Reinhard Mey hat diese Geschichte nicht erfunden und sein Lied ist nicht die dramatische Darstellung einer "Legende, um die Deutschen schlecht aussehen zu lassen" (ja, das habe ich tatsächlich genau so schon einmal von jemandem mit meinen eigenen Ohren gehört!), sondern hier hat er sich klar und nüchtern mit den Tatsachen beschäftigt, wie sie z.B. in der Wikipedia verzeichnet sind. Meiner Meinung nach gehört dieses Lied zu den wichtigsten Werken von Reinhard Mey - und es wird noch in vielen Jahren und Jahrzehnten immer dann gesungen werden, wenn es wieder Menschen gibt, die mit "Es muss doch auch mal Schluss sein"-Phrasen ankommen!

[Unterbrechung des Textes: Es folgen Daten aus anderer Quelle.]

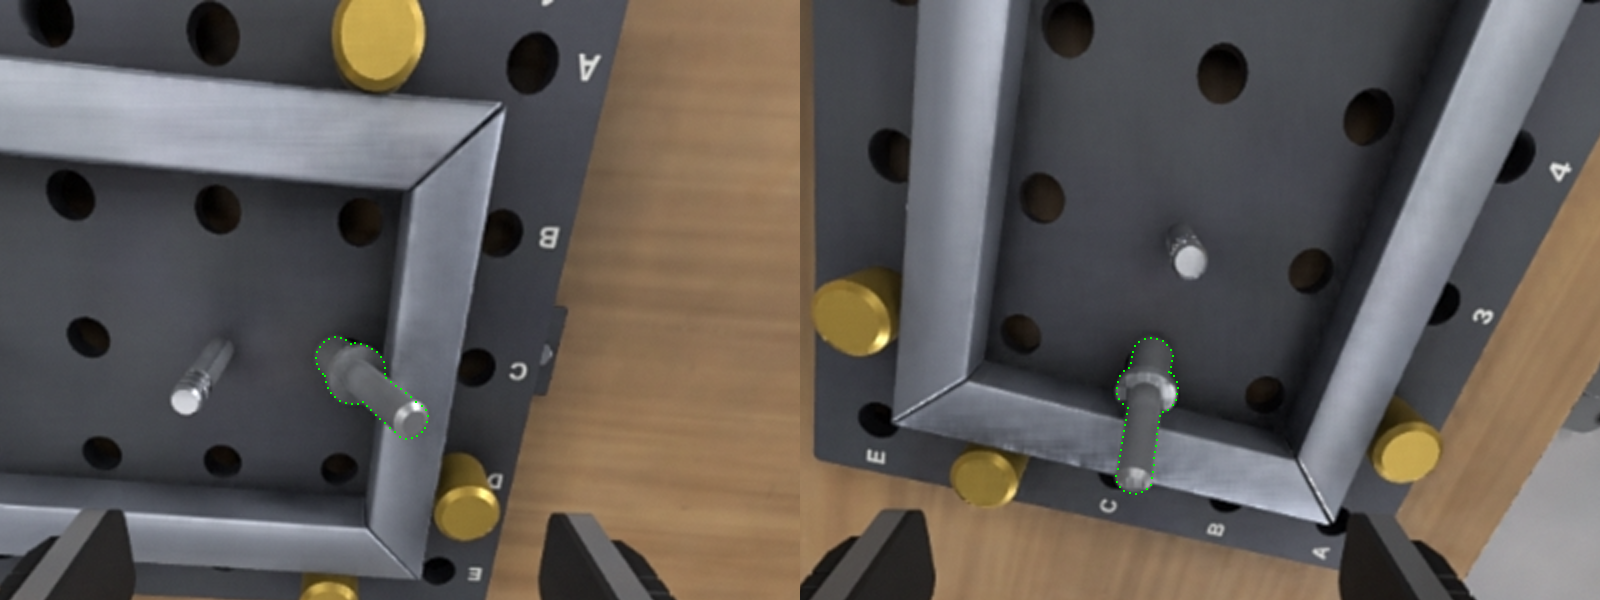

Vor ein paar Jahren gab es auf Deutschlandfunk Nova einen Beitrag im Rahmen von Eine Stunde History, in dem die Autoren den "Schlächter von Lyon" Klaus Barbie zum Thema machten. Das war der Leiter der Gestapo im Süden Frankreichs und er befahl die Deportation und den Mord dieser 44 Kinder von Izieu. Die Geschichte seiner Flucht nach Bolivien, seiner Auslieferung nach Frankreich und seiner Verurteilung zu lebenslanger Haft wird in diesem Radiobeitrag gründlich ausgeführt. Ein Satz aus der Sendung blieb mir in Erinnerung:
Wenn ich mir dieses Lied anhöre habe ich IMMER einen Kloß im Hals und ich werde es machen, wie Reinhard Mey es in der letzten Strophe singt:Dieser Mann (also Barbie) war tatsächlich ein Albtraum für alle, die nicht mit den Nazis kollabirierten...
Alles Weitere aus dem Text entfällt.